Market Wrap: 28 September 2023

Market Wrap: 28 September 2023

Stocks Decline as Oil Rally Fans Inflation Fears:

  • September set to be worst month for global stocks in a year
  • Oil extends one-year high amid declining US crude stockpiles

Shares in Asia slumped while US equity futures and Treasuries showed signs of stability just as higher oil prices emboldened the higher-for-longer narrative, adding further pressure on global markets.

The US benchmark oil price hit $95 a barrel for the first time in more than a year after stockpiles fell at a major storage hub. The increase added to concerns that inflation would remain elevated, keeping the 10-year Treasury yield near the 4.6% it reached in the previous session, the highest since 2007.


US and European equity futures were marginally higher while shares in Asia struggled to evade further losses. Equity benchmarks in Japan, New Zealand and Hong Kong fell more than 1%, dragging down a key index of regional shares.

A widely-watched measure of global equities is poised to notch its tenth consecutive loss, which will match its worst losing streak in a dozen years.

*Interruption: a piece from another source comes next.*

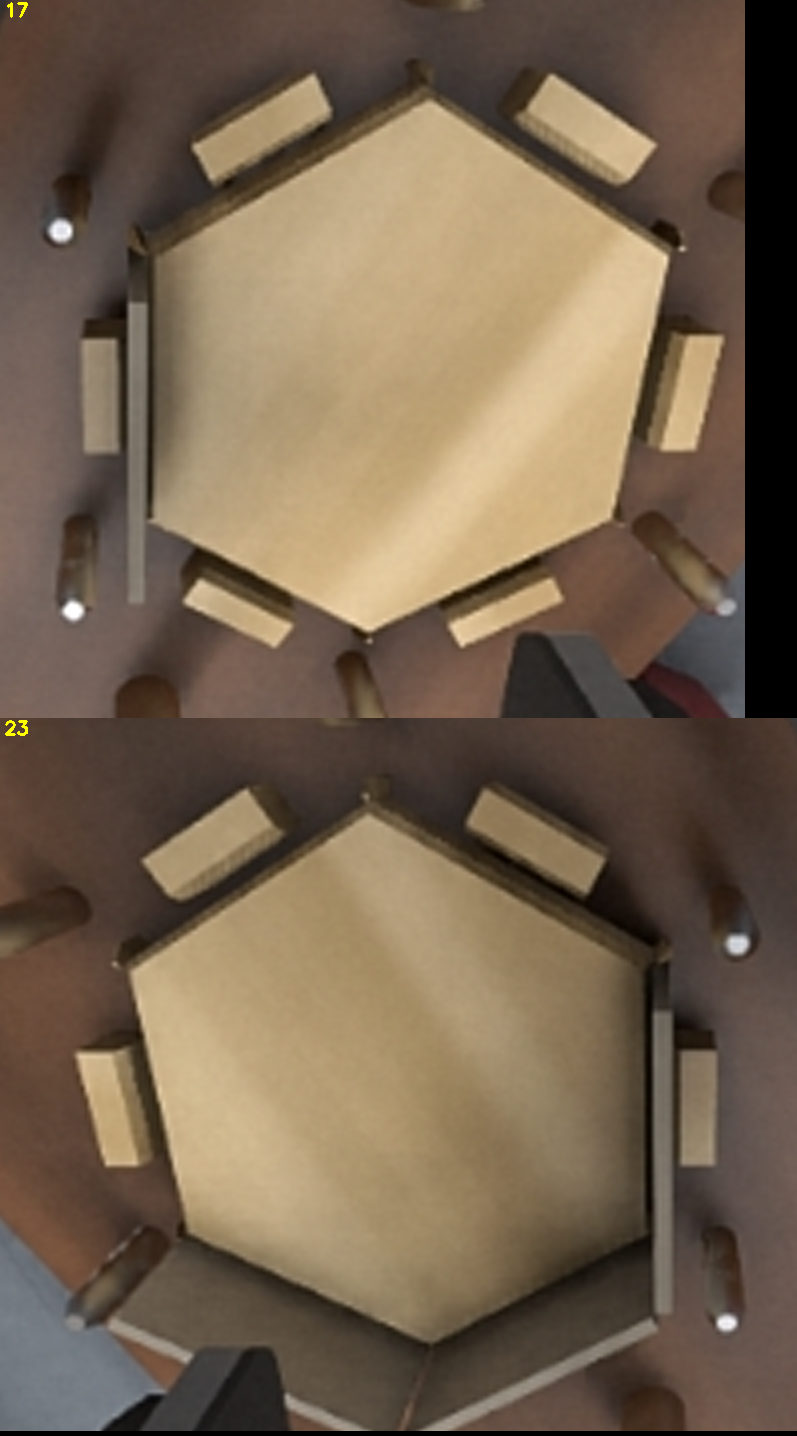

“The market now needs to adjust to higher funding costs, higher duration risk,” Koon How Heng, head of market strategy for United Overseas Bank, said on Bloomberg Television. “The key uncertainty that now complicates matters is of course crude oil prices.”

September has reasserted its tough reputation. It’s shaping up as the worst month for global stocks in a year and the worst for global bonds since February. The 10-year Treasury yield has jumped by the most since September last year and US corporate bonds now sit in negative territory for 2023.

In China, mainland shares edged lower ahead of an extended break for onshore markets, which will close Friday before reopening Oct. 9. Chinese developers extended losses after falling to levels not seen since 2011 on Wednesday. Trading in China Evergrande Group was suspended in Hong Kong and bondholders of Country Garden Holdings Co Ltd said they had yet to be paid a coupon due Wednesday.

The Bloomberg dollar index inched lower after touching the highest level since November. The index had climbed for six sessions in a row, its longest run of advances in a year. Meanwhile, the yen strengthened slightly on Thursday but remained near 150 per dollar.


Japan’s 20-year yield rose to the highest since 2014, while Australian and New Zealand rates also gained.

Neel Kashkari, Minneapolis Federal Reserve President, said a potential US government shutdown and the effects of the autoworker strike may slow the economy, requiring less aggressive moves from the central bank.

“If these downside scenarios hit the US economy, we might then have to do less with our monetary policy to bring inflation back down to 2%,” Kashkari said in an interview on CNN.

Fed Chair Jerome Powell and a handful of other central bank officials are set to speak later Thursday. Data on the docket for release include US gross domestic product and initial jobless claims ahead of the personal consumption expenditures price on Friday, the Fed’s preferred inflation gauge.

Global stocks also face the risk of further selling linked to a large options position held by a JPMorgan Chase & Co. equity fund. Tens of thousands of protective put contracts held by the fund will expire Friday at a strike price not far below the current level of the S&P 500, creating the potential for market dislocations.

Elsewhere, gold was little changed after a run of declines this week while Bitcoin traded above $26,000.